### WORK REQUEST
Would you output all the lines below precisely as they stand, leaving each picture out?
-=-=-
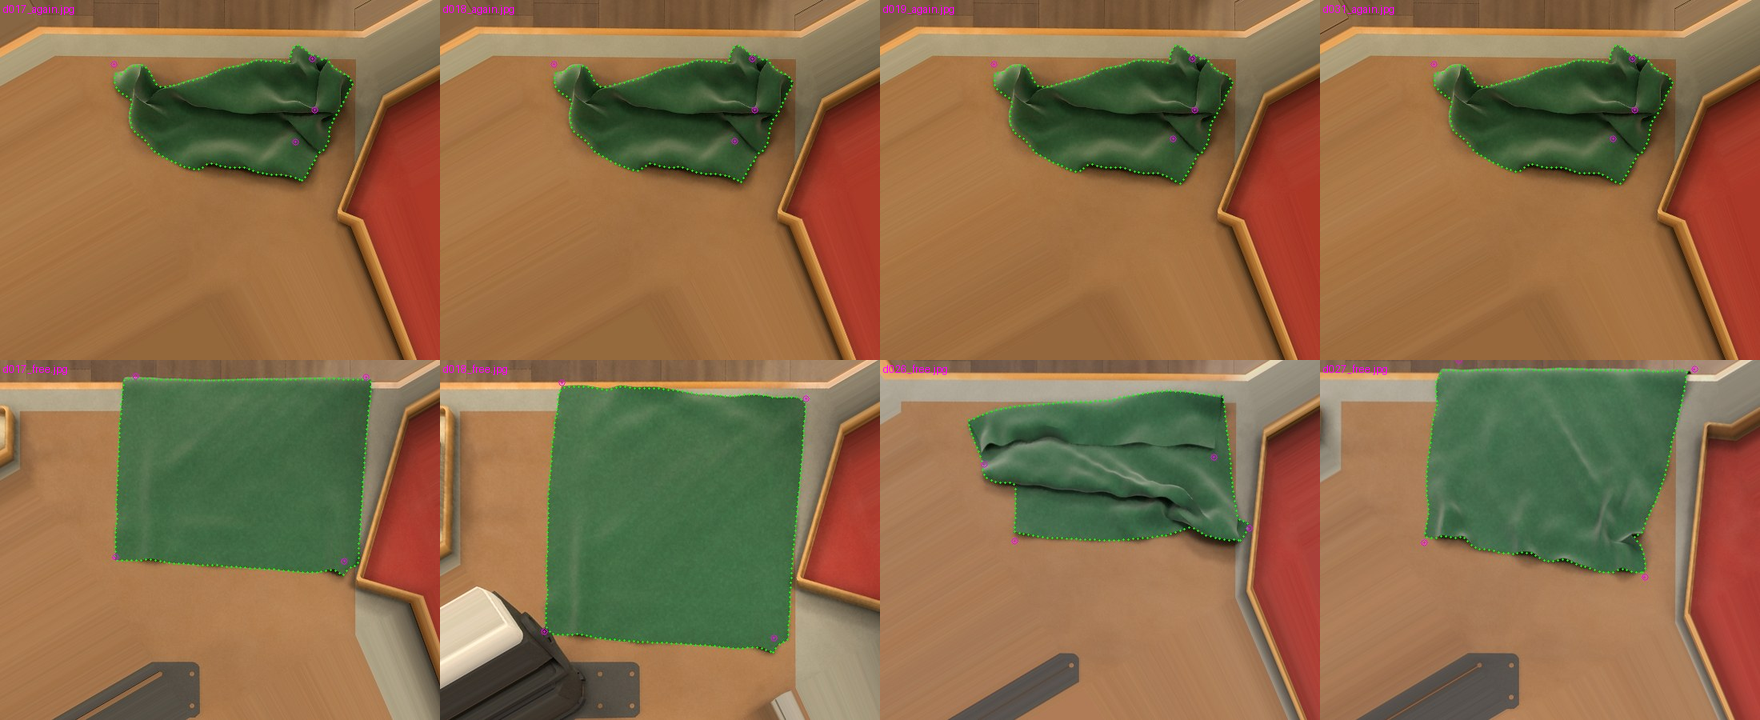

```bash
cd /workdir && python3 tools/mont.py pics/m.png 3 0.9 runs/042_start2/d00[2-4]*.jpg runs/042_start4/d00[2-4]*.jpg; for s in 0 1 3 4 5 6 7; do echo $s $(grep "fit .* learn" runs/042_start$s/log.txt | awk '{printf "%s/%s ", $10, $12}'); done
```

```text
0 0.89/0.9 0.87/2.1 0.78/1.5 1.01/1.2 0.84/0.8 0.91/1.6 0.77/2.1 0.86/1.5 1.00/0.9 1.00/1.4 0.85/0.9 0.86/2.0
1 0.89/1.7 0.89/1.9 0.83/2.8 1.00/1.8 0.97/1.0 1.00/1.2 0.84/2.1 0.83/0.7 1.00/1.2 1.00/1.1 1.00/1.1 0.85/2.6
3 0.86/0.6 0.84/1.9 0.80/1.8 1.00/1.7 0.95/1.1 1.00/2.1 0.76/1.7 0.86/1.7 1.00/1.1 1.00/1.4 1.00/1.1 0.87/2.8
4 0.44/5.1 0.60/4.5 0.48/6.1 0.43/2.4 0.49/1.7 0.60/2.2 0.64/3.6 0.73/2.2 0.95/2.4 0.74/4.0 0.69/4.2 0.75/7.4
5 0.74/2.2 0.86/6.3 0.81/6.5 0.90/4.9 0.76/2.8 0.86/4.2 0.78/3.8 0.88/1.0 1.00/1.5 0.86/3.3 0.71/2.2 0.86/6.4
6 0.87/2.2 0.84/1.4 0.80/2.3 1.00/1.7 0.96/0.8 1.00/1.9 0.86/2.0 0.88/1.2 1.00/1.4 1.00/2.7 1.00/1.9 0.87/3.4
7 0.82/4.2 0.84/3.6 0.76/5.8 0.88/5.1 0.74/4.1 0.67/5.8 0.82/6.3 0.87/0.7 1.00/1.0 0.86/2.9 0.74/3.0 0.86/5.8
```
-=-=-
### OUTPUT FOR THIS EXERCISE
```bash
cd /workdir && python3 tools/mont.py pics/m.png 3 0.9 runs/042_start2/d00[2-4]*.jpg runs/042_start4/d00[2-4]*.jpg; for s in 0 1 3 4 5 6 7; do echo $s $(grep "fit .* learn" runs/042_start$s/log.txt | awk '{printf "%s/%s ", $10, $12}'); done
```

```text
0 0.89/0.9 0.87/2.1 0.78/1.5 1.01/1.2 0.84/0.8 0.91/1.6 0.77/2.1 0.86/1.5 1.00/0.9 1.00/1.4 0.85/0.9 0.86/2.0
1 0.89/1.7 0.89/1.9 0.83/2.8 1.00/1.8 0.97/1.0 1.00/1.2 0.84/2.1 0.83/0.7 1.00/1.2 1.00/1.1 1.00/1.1 0.85/2.6
3 0.86/0.6 0.84/1.9 0.80/1.8 1.00/1.7 0.95/1.1 1.00/2.1 0.76/1.7 0.86/1.7 1.00/1.1 1.00/1.4 1.00/1.1 0.87/2.8
4 0.44/5.1 0.60/4.5 0.48/6.1 0.43/2.4 0.49/1.7 0.60/2.2 0.64/3.6 0.73/2.2 0.95/2.4 0.74/4.0 0.69/4.2 0.75/7.4
5 0.74/2.2 0.86/6.3 0.81/6.5 0.90/4.9 0.76/2.8 0.86/4.2 0.78/3.8 0.88/1.0 1.00/1.5 0.86/3.3 0.71/2.2 0.86/6.4
6 0.87/2.2 0.84/1.4 0.80/2.3 1.00/1.7 0.96/0.8 1.00/1.9 0.86/2.0 0.88/1.2 1.00/1.4 1.00/2.7 1.00/1.9 0.87/3.4
7 0.82/4.2 0.84/3.6 0.76/5.8 0.88/5.1 0.74/4.1 0.67/5.8 0.82/6.3 0.87/0.7 1.00/1.0 0.86/2.9 0.74/3.0 0.86/5.8
```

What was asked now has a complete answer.